Foreign exchange market risk is divided into general foreign exchange market risk and sudden foreign exchange market risk. General foreign exchange market risk refers to the loss of income caused by daily fluctuation of exchange rate under the condition of open economy. Sudden foreign exchange market risk means that a currency may depreciate sharply in the international currency market, and foreign investors and speculators scramble to sell the currency. Once this possibility becomes a reality, it will become what people often call a financial crisis or a currency crisis. To some extent, the general foreign exchange market risk will not have a serious impact on the social economy. Therefore, people pay more attention to sudden foreign exchange market risks.
Sudden foreign exchange market risks will have an irreversible negative impact on the development of the national economy. Once a country's economy has problems, international foreign exchange speculators will take advantage of it and speculate wildly to devalue its currency. In this case, foreign investors will flee to avoid risks. The country's currency is facing increasing depreciation pressure in the foreign exchange market. In order to save the national currency, the government usually takes out huge foreign exchange reserves and sells them in the market. If the supply and demand of domestic currency cannot reach an international balance, the financial crisis will inevitably come. When the financial crisis is serious, it can destroy a country's economy, trigger inflation in a short time, push up interest rates, hit the domestic economy, increase foreign debt and shake the confidence of foreign investors.
Foreign exchange market risk and securities market risk are closely linked, especially in highly open economies, which can be said to be mutually causal. When a country's commodity market depreciates, foreign investors will withdraw hot money (short-term international capital) in order to avoid exchange rate risk and market risk and reduce the losses caused by devaluation, thus causing violent fluctuations in the securities market.

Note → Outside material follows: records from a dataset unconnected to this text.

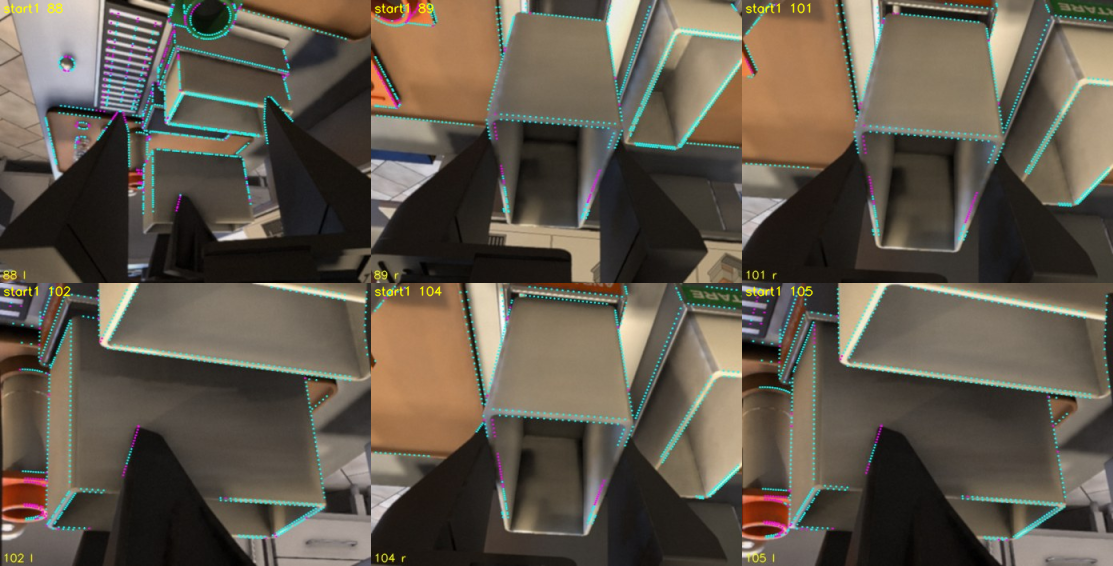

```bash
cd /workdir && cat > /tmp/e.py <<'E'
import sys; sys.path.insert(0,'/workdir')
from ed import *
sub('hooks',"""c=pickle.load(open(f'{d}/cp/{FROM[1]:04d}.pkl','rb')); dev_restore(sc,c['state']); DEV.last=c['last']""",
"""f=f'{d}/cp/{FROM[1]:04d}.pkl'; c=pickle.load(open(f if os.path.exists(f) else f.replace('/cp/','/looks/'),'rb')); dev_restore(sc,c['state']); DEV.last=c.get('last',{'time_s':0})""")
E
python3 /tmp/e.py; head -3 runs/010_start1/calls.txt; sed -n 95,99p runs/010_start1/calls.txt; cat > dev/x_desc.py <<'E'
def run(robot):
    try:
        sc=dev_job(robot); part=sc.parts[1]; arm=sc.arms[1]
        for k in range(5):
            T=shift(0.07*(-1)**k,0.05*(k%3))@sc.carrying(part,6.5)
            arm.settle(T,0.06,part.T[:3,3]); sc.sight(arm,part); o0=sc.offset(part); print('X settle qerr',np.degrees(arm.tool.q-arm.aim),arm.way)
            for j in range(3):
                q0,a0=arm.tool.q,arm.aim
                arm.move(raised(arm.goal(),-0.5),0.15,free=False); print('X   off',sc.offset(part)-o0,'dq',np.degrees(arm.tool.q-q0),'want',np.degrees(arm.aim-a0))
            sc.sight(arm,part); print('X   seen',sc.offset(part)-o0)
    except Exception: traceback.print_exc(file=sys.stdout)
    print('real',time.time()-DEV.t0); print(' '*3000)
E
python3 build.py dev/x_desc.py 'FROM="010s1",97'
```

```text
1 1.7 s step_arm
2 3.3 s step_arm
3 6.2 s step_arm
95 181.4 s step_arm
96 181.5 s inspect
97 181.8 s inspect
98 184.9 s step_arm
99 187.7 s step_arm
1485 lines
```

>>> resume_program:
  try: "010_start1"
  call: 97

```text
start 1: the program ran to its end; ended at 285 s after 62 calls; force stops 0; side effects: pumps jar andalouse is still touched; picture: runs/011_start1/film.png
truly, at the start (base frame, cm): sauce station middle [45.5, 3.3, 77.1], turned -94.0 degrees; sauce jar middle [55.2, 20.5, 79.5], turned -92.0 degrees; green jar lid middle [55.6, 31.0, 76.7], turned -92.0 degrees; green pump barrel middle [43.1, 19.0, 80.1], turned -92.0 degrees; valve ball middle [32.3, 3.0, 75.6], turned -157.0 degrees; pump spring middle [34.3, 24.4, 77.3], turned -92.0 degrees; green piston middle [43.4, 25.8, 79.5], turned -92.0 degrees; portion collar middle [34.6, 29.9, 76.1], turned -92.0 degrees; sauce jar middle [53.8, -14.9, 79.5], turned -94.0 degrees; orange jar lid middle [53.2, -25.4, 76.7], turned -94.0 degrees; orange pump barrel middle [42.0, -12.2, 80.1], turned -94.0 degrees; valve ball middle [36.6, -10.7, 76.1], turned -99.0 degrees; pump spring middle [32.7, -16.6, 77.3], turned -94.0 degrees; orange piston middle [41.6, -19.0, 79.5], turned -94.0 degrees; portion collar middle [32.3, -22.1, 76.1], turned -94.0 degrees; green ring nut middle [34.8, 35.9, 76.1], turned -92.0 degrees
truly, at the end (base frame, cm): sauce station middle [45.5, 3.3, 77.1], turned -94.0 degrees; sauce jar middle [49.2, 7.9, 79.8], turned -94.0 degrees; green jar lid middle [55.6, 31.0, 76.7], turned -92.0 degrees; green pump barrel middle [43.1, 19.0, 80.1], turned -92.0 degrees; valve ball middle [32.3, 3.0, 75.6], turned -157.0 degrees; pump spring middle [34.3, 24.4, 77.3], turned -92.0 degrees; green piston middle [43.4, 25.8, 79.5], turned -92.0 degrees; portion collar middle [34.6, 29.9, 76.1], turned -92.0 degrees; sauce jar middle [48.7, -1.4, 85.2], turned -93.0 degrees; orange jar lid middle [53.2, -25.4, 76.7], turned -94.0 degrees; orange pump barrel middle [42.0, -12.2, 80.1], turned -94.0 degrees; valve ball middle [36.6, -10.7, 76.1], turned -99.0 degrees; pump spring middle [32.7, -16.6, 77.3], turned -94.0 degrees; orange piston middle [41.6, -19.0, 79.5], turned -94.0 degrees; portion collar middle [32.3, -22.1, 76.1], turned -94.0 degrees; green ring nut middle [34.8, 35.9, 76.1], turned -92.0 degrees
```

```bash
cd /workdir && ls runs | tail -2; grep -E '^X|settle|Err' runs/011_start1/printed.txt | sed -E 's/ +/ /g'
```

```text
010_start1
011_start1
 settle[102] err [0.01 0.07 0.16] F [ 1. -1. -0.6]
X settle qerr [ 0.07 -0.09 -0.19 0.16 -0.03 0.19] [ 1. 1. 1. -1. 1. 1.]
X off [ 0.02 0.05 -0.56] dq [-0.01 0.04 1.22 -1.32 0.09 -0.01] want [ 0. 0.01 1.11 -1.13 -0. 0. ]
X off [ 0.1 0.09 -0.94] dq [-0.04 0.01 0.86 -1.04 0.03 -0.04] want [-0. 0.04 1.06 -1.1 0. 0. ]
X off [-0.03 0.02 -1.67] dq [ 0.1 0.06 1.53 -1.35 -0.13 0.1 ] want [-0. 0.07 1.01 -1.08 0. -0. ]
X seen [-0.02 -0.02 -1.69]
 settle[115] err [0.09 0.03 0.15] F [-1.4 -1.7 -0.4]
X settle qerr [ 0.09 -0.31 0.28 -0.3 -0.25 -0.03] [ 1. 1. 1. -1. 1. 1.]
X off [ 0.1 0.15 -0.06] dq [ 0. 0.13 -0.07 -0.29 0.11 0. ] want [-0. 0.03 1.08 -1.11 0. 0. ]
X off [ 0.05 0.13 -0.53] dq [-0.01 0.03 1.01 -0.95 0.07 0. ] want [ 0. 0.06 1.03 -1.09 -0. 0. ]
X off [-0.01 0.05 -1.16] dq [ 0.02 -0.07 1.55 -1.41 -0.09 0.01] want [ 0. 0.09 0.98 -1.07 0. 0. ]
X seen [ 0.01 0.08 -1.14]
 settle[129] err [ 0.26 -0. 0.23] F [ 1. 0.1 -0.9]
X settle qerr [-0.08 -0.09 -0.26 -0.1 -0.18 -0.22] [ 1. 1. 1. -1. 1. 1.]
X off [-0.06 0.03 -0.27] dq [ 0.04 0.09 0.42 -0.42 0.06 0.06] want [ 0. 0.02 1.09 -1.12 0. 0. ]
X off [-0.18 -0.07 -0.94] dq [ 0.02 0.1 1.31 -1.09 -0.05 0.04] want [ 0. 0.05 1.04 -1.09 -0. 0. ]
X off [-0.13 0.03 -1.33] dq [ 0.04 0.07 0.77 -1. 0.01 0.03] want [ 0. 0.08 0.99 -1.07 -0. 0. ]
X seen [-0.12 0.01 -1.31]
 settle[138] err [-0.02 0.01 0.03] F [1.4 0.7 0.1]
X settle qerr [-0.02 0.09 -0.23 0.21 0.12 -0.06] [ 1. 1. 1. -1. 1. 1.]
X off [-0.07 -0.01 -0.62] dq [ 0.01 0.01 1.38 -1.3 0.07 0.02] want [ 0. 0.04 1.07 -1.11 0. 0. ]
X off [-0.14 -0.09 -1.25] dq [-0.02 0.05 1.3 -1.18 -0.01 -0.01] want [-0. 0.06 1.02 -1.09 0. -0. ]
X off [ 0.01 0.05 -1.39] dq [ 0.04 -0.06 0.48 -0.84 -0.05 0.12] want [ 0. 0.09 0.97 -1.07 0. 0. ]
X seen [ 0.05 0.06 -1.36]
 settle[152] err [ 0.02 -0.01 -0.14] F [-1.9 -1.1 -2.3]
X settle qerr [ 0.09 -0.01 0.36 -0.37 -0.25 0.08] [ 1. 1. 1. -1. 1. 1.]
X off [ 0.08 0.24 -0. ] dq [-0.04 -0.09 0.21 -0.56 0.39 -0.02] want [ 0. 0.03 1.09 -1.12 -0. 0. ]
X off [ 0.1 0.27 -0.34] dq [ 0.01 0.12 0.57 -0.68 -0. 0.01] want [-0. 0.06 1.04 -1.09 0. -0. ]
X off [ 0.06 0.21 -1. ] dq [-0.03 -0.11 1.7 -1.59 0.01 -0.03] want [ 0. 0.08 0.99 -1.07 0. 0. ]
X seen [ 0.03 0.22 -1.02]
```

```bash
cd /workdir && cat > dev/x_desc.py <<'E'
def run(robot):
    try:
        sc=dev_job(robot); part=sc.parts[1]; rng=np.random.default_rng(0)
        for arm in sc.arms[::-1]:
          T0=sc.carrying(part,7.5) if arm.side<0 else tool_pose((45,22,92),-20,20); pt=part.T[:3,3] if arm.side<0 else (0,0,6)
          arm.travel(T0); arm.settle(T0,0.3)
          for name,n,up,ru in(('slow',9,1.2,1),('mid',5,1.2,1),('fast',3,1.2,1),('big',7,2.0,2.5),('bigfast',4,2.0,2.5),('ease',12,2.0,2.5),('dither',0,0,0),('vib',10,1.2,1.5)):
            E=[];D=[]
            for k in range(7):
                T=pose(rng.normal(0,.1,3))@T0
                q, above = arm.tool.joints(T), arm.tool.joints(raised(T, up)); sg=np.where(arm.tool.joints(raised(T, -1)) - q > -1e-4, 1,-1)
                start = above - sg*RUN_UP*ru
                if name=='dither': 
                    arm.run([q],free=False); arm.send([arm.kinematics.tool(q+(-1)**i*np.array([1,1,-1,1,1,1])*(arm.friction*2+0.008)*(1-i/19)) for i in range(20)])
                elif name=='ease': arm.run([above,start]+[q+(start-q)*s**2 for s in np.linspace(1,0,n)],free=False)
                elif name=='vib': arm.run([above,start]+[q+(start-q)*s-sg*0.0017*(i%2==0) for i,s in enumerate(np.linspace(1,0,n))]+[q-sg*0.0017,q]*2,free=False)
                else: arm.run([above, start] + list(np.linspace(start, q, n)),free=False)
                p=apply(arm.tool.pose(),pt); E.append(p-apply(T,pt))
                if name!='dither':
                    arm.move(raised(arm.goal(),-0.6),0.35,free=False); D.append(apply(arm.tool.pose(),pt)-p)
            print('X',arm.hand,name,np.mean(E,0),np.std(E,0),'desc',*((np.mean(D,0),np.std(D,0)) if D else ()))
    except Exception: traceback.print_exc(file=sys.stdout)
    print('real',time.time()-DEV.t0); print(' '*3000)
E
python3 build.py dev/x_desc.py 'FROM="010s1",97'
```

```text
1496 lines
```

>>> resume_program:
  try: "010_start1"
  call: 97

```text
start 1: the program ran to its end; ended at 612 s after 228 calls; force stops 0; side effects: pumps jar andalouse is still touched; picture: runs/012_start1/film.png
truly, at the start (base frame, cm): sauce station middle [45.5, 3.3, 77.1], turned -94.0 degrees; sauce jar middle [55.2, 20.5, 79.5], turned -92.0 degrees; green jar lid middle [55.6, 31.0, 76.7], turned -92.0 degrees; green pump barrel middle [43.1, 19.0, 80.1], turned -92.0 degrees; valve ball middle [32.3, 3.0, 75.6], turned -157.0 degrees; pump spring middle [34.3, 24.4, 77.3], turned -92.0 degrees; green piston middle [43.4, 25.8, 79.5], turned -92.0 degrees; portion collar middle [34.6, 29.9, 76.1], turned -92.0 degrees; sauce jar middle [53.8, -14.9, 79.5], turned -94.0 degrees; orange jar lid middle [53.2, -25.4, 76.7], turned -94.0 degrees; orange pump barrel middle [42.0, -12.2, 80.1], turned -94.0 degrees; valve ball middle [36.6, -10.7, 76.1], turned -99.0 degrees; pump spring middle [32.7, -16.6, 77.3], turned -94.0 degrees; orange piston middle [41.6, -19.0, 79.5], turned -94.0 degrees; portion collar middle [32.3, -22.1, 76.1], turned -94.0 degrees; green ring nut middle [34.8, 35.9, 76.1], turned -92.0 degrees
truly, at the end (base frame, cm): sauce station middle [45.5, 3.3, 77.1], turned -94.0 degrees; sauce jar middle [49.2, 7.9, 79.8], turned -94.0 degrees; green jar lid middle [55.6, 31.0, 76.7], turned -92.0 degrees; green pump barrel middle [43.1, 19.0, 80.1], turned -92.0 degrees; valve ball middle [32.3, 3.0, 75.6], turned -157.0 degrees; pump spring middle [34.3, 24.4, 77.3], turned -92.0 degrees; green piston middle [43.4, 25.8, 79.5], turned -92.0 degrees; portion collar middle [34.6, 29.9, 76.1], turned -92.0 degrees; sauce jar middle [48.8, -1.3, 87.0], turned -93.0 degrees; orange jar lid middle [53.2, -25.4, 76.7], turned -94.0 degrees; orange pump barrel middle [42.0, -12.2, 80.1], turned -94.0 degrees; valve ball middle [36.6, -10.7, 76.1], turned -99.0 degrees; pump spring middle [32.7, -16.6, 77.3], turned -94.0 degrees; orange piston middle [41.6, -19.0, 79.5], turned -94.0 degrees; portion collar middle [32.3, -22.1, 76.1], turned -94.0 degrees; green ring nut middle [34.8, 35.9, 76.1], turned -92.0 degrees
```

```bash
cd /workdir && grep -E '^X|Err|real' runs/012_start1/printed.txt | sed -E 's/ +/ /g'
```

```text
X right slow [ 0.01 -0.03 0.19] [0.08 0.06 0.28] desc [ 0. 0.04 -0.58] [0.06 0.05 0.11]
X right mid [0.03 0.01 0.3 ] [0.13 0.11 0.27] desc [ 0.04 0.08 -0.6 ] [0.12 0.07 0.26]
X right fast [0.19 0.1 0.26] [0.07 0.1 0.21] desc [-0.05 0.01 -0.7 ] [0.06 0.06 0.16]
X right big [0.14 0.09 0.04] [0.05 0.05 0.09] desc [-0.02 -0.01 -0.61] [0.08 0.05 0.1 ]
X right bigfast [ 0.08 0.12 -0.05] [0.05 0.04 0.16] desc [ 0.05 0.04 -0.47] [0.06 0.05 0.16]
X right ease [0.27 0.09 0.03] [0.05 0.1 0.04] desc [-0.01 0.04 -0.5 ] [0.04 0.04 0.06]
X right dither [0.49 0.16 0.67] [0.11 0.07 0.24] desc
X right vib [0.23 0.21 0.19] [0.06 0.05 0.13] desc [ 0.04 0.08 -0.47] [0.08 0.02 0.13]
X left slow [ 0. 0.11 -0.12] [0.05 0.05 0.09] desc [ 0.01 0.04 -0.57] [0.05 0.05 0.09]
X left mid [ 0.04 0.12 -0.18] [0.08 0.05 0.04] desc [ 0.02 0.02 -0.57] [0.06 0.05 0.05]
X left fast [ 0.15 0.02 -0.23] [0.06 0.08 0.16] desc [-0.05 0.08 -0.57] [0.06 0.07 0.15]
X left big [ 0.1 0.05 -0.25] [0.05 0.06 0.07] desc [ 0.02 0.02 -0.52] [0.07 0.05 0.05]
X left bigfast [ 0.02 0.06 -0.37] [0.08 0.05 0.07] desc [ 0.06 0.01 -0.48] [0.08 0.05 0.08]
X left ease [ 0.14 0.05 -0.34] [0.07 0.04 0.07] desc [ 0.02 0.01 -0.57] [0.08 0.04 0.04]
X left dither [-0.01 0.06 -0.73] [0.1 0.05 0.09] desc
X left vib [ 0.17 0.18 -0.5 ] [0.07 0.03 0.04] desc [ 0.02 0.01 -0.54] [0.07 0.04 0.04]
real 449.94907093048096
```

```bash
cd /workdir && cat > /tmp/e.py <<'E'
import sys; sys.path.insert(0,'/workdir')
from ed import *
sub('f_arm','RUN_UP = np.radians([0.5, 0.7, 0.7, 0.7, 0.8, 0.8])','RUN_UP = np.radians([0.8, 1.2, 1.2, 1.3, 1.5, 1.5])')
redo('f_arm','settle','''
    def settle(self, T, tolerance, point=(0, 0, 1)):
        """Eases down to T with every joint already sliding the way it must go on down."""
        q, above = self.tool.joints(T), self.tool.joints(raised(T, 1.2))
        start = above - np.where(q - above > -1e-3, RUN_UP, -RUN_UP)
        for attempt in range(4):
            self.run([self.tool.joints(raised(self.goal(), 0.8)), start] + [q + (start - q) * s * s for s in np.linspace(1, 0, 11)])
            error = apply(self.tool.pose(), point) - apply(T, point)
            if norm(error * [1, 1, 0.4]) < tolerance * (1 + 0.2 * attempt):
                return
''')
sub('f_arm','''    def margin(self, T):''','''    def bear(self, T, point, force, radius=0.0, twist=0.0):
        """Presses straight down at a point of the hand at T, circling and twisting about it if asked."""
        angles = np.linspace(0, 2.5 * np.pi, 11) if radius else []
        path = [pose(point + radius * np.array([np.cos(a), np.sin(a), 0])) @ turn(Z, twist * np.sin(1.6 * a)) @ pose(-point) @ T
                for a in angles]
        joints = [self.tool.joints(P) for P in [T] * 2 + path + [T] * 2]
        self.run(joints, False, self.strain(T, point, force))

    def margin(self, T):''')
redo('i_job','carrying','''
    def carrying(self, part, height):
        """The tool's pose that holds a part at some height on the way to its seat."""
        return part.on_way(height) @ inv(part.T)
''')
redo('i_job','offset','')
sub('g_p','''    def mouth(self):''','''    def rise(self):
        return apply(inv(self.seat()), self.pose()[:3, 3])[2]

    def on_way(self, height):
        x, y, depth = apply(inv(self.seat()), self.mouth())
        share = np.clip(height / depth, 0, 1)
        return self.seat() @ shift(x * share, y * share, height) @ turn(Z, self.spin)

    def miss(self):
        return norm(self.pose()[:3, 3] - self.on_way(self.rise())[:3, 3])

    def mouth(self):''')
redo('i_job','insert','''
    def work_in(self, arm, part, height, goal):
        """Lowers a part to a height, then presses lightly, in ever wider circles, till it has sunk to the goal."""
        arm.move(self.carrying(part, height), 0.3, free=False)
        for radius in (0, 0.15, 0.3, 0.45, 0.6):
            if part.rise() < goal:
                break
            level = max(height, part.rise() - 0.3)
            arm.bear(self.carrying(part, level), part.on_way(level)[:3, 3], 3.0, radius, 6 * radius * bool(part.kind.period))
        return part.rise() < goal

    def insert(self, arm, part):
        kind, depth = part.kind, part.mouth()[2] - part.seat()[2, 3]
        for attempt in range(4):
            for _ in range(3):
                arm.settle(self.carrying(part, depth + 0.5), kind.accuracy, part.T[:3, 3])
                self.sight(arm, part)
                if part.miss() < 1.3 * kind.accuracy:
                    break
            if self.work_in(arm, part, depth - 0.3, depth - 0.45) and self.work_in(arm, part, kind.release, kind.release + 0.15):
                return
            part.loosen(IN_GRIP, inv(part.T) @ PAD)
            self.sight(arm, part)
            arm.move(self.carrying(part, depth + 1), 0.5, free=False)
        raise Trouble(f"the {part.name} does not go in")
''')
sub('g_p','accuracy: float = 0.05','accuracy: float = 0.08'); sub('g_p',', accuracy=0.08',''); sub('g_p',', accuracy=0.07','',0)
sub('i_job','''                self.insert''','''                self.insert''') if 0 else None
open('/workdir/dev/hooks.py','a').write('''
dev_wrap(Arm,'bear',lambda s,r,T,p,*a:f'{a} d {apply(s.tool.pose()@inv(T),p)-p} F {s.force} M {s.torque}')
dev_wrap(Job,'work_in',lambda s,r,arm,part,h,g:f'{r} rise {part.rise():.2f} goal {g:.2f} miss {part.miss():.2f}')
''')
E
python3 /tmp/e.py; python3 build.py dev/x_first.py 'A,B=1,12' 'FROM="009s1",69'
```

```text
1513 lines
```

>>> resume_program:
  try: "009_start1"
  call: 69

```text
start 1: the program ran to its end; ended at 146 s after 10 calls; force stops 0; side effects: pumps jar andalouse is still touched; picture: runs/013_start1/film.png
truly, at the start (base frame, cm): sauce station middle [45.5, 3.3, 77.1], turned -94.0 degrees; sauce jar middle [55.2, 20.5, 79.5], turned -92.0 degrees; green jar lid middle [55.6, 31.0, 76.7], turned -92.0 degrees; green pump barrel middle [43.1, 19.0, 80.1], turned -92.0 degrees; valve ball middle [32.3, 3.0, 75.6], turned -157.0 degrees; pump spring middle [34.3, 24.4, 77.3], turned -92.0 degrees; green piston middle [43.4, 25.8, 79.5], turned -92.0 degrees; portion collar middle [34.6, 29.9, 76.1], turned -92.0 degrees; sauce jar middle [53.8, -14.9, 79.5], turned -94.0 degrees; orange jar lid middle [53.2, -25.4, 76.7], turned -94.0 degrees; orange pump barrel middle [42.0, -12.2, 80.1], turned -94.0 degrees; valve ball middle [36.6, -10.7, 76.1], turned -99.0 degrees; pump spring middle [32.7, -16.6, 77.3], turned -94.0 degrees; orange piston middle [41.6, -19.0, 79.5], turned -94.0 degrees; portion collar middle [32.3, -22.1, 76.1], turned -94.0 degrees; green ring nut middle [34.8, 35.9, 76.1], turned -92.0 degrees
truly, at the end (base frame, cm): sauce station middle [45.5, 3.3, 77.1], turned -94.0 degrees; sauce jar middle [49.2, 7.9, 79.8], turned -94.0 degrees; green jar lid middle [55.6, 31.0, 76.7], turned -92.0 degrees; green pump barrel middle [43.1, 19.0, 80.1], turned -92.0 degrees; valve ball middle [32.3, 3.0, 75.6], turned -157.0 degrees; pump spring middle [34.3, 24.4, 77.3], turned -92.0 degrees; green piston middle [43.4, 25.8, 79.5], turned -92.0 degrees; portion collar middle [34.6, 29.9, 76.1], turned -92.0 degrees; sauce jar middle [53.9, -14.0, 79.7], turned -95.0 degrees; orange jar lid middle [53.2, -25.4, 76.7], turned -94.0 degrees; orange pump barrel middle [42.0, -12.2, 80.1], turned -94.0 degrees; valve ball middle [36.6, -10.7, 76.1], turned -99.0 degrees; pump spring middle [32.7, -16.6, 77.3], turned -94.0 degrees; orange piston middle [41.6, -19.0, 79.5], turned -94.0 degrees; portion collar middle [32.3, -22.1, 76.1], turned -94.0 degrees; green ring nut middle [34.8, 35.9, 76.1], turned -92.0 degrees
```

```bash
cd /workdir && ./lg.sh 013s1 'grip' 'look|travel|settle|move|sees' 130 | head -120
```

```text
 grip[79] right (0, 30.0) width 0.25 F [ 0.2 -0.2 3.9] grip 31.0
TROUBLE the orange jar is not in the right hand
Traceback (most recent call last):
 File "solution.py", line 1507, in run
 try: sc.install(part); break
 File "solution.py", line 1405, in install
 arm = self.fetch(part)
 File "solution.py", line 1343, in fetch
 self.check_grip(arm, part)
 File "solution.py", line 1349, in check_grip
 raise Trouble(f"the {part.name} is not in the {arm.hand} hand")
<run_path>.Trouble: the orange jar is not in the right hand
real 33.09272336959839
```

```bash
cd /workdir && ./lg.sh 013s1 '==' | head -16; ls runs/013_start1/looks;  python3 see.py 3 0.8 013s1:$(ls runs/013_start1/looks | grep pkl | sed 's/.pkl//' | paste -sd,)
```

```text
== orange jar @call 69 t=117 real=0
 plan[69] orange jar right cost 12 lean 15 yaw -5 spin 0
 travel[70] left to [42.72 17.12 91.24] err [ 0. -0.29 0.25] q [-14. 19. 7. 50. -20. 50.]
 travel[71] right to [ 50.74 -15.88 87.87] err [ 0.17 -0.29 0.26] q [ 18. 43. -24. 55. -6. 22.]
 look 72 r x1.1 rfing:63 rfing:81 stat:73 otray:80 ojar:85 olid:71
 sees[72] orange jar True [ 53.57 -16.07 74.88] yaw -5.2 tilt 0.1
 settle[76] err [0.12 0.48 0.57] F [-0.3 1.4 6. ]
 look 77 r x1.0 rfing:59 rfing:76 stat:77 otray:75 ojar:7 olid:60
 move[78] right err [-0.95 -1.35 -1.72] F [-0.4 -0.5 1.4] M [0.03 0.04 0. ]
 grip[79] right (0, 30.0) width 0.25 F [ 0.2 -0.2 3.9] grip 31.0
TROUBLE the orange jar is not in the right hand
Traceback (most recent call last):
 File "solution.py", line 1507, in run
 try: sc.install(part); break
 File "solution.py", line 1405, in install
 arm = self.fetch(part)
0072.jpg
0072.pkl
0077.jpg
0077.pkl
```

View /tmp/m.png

In reality, the stock market risk and foreign exchange market risk are determined by the macroeconomic operation of the whole country. For example, since the second half of 1997, the political situation in some Southeast Asian countries has been unstable, and at the same time, unfavorable news such as slow economic growth, frequent business closures and sudden increase in bad debts of financial institutions have appeared one after another, which has led to the stock market bearing the brunt and the stock price falling to a new low. As far as the impact is concerned, the withdrawal of foreign capital has caused turmoil in the currency market, giving international foreign exchange speculators an opportunity to finally form a financial storm that spread throughout the region, and the currencies of various countries have depreciated sharply. In the Hong Kong market, international speculators attack both the foreign exchange market and the securities market, hoping to defeat the Hong Kong dollar with both hands. Make huge profits from it. As Hong Kong's economy is in good condition, the government of China and the government of the Hong Kong Special Administrative Region are determined to take measures to maintain the linked exchange rate system, so that the foreign exchange market and the stock market in Hong Kong have not suffered too much.
Although in an open economy, the risks of the securities market and the foreign exchange market are closely related. The development of securities market plays an important role in reducing the risk of foreign exchange market. If direct financing through the securities market can meet the long-term investment demand, the dependence on short-term foreign capital will be reduced. Some Asian countries are used to relying on short-term foreign loans to promote investment, and banks and non-bank financial institutions are keen on investment. This is a major problem in the economic development of some Asian countries.
At present, China's foreign exchange market and securities market are moderately and limited open. The relationship between foreign exchange midfield risk and securities market risk has not reached the close degree of some open countries in Southeast Asia, but we should nip in the bud. Therefore, we should pay close attention to the internal relationship between the foreign exchange market and the securities market while promoting further reform.